Microspikes – these were in case of icy conditions, especially in the smokies. Turns out I did not need them at all, but I would have rather carried an extra pound and not needed them then been caught in a dangerous situation.
Merino Wool Leggings – I have two pairs of leggings, one for hiking in the cold, and one to always keep dry to sleep in. The weather is warming up, and my 10° quilt is plenty.
Long Sleeve Heavy Shirt – I’m replacing this with a sun shirt as the temperatures increase,
Puffy Jacket – I have both a puffy and a very good fleece. This is the only item I’m iffy on sending home, but I’m taking the chance since it’s 10 oz. I’ve only worn it once so far.

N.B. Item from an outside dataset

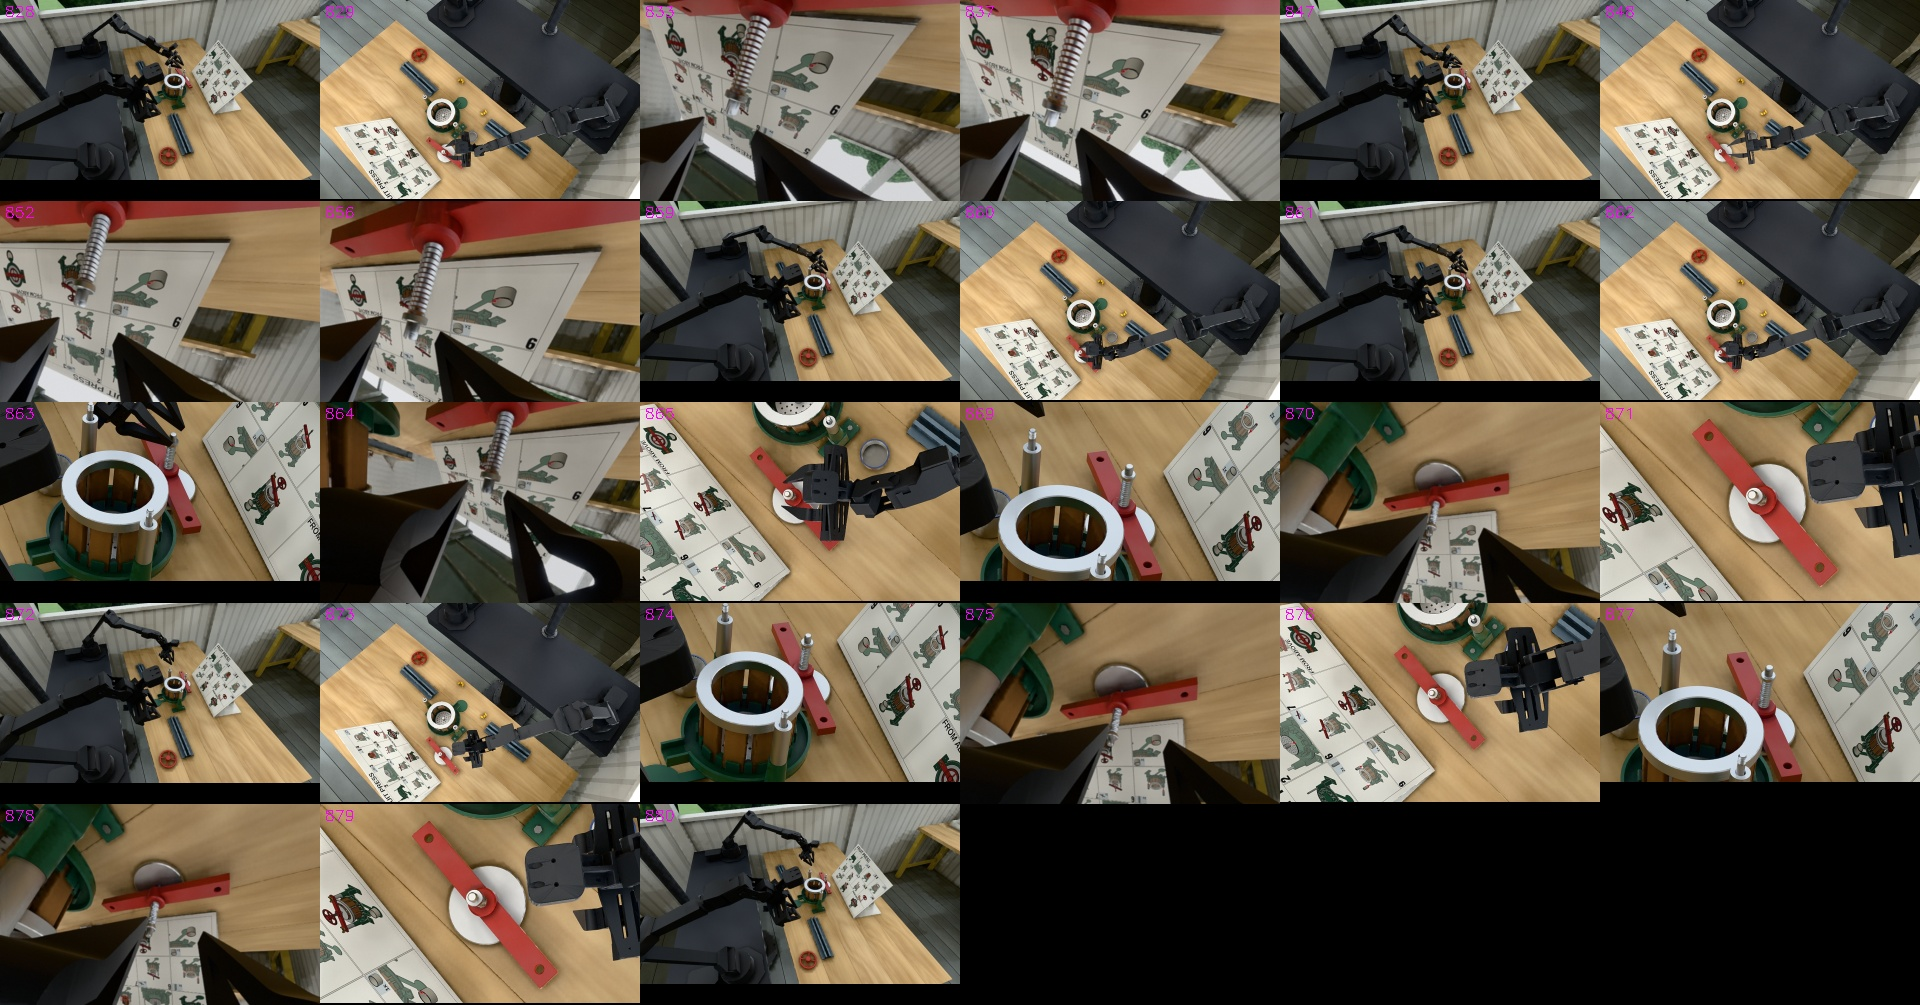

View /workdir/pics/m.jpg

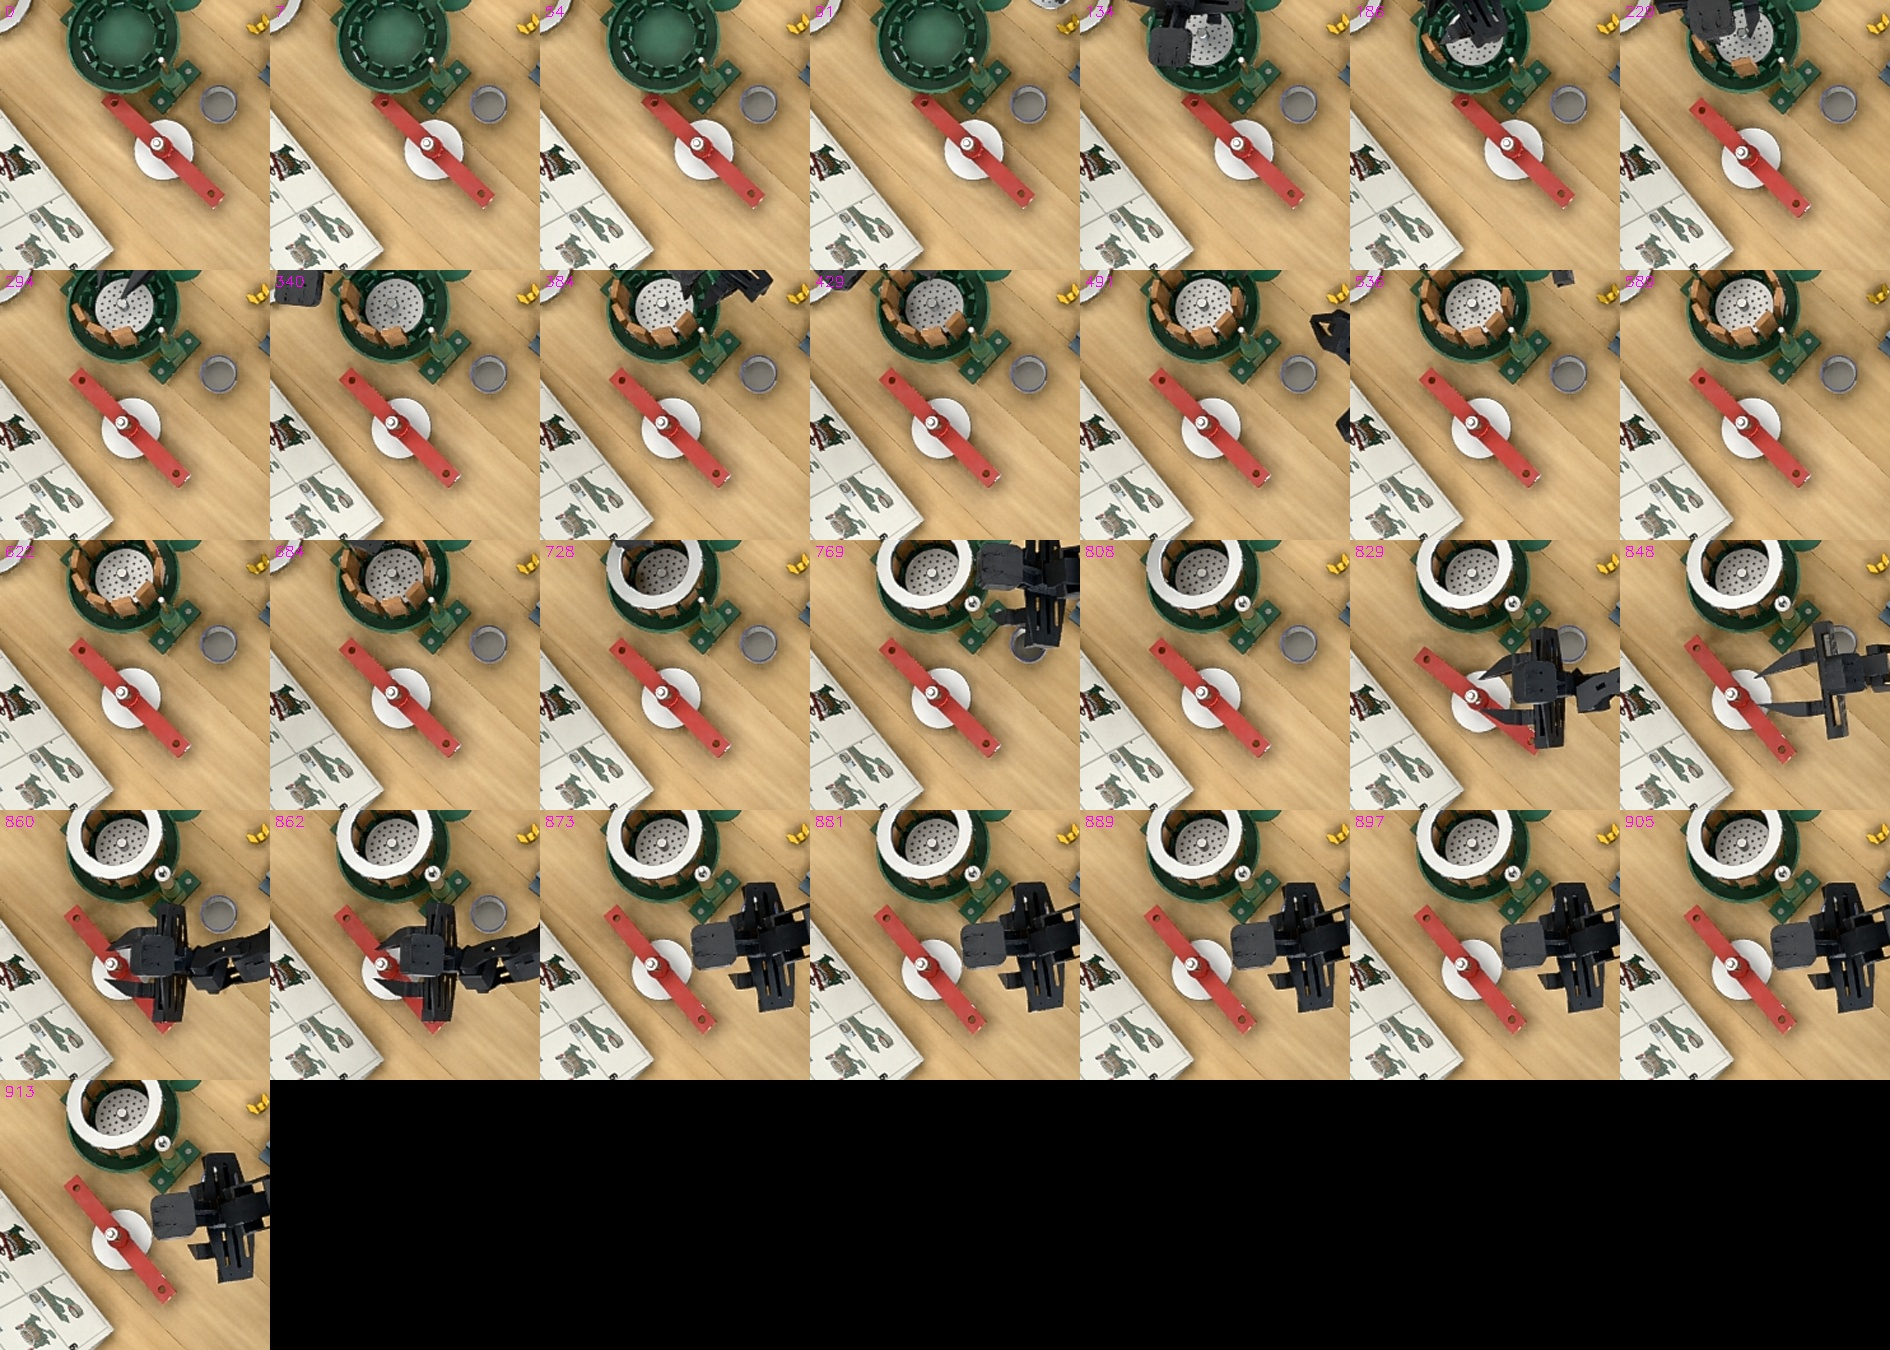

Business completed, it’s hot tub time. The hot springs are pumped into large outdoor jacuzzis at a spa. I had rented one large enough for seven, and amazingly seven hikers came out of the woodwork. All together it was two female thru hikers, Chris and Killer, four male through hikers, Swayze, Pigeon, Stealth, and I, and one section hiker who had joined us for dinner the night before, Pinky. We all sat around enjoying the water and drinking beer before heading back to the cabin for a big pot of leftover beef and barley stew and an early night, as tomorrow we begin to hike again.